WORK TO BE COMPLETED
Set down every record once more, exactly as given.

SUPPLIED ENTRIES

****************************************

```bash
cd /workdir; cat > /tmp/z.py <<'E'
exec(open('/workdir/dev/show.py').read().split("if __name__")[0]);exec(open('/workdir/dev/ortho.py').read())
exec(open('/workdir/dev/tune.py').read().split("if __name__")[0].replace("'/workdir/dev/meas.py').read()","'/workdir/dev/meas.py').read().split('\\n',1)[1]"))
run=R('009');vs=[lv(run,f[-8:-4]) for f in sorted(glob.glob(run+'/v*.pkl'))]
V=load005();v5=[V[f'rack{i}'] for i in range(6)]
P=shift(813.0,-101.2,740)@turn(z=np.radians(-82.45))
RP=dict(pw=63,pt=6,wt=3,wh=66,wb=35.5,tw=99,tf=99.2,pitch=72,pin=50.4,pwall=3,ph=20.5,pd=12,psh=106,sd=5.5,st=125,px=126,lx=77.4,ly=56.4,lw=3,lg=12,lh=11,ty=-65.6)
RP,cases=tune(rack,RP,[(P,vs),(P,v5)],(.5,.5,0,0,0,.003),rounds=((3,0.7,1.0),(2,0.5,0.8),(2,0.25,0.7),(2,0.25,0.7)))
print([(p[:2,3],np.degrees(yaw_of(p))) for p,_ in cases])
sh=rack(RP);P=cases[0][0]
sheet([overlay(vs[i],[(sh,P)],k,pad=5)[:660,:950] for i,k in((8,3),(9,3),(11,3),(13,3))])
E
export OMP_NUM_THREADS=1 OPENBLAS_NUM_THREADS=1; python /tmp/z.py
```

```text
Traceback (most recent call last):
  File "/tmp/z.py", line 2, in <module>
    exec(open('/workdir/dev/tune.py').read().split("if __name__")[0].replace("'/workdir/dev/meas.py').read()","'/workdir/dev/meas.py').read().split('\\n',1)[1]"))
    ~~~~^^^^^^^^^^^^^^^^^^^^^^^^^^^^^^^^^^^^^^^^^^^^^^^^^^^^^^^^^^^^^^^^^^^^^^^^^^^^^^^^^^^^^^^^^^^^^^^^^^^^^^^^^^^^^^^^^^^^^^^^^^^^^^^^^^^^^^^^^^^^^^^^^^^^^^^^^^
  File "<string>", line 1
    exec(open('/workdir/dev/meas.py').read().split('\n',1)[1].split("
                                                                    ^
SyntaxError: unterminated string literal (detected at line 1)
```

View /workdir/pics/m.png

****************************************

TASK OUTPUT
```bash
cd /workdir; cat > /tmp/z.py <<'E'
exec(open('/workdir/dev/show.py').read().split("if __name__")[0]);exec(open('/workdir/dev/ortho.py').read())
exec(open('/workdir/dev/tune.py').read().split("if __name__")[0].replace("'/workdir/dev/meas.py').read()","'/workdir/dev/meas.py').read().split('\\n',1)[1]"))
run=R('009');vs=[lv(run,f[-8:-4]) for f in sorted(glob.glob(run+'/v*.pkl'))]
V=load005();v5=[V[f'rack{i}'] for i in range(6)]
P=shift(813.0,-101.2,740)@turn(z=np.radians(-82.45))
RP=dict(pw=63,pt=6,wt=3,wh=66,wb=35.5,tw=99,tf=99.2,pitch=72,pin=50.4,pwall=3,ph=20.5,pd=12,psh=106,sd=5.5,st=125,px=126,lx=77.4,ly=56.4,lw=3,lg=12,lh=11,ty=-65.6)
RP,cases=tune(rack,RP,[(P,vs),(P,v5)],(.5,.5,0,0,0,.003),rounds=((3,0.7,1.0),(2,0.5,0.8),(2,0.25,0.7),(2,0.25,0.7)))
print([(p[:2,3],np.degrees(yaw_of(p))) for p,_ in cases])
sh=rack(RP);P=cases[0][0]
sheet([overlay(vs[i],[(sh,P)],k,pad=5)[:660,:950] for i,k in((8,3),(9,3),(11,3),(13,3))])
E
export OMP_NUM_THREADS=1 OPENBLAS_NUM_THREADS=1; python /tmp/z.py
```

```text
Traceback (most recent call last):
  File "/tmp/z.py", line 2, in <module>
    exec(open('/workdir/dev/tune.py').read().split("if __name__")[0].replace("'/workdir/dev/meas.py').read()","'/workdir/dev/meas.py').read().split('\\n',1)[1]"))
    ~~~~^^^^^^^^^^^^^^^^^^^^^^^^^^^^^^^^^^^^^^^^^^^^^^^^^^^^^^^^^^^^^^^^^^^^^^^^^^^^^^^^^^^^^^^^^^^^^^^^^^^^^^^^^^^^^^^^^^^^^^^^^^^^^^^^^^^^^^^^^^^^^^^^^^^^^^^^^^
  File "<string>", line 1
    exec(open('/workdir/dev/meas.py').read().split('\n',1)[1].split("
                                                                    ^
SyntaxError: unterminated string literal (detected at line 1)
```

View /workdir/pics/m.png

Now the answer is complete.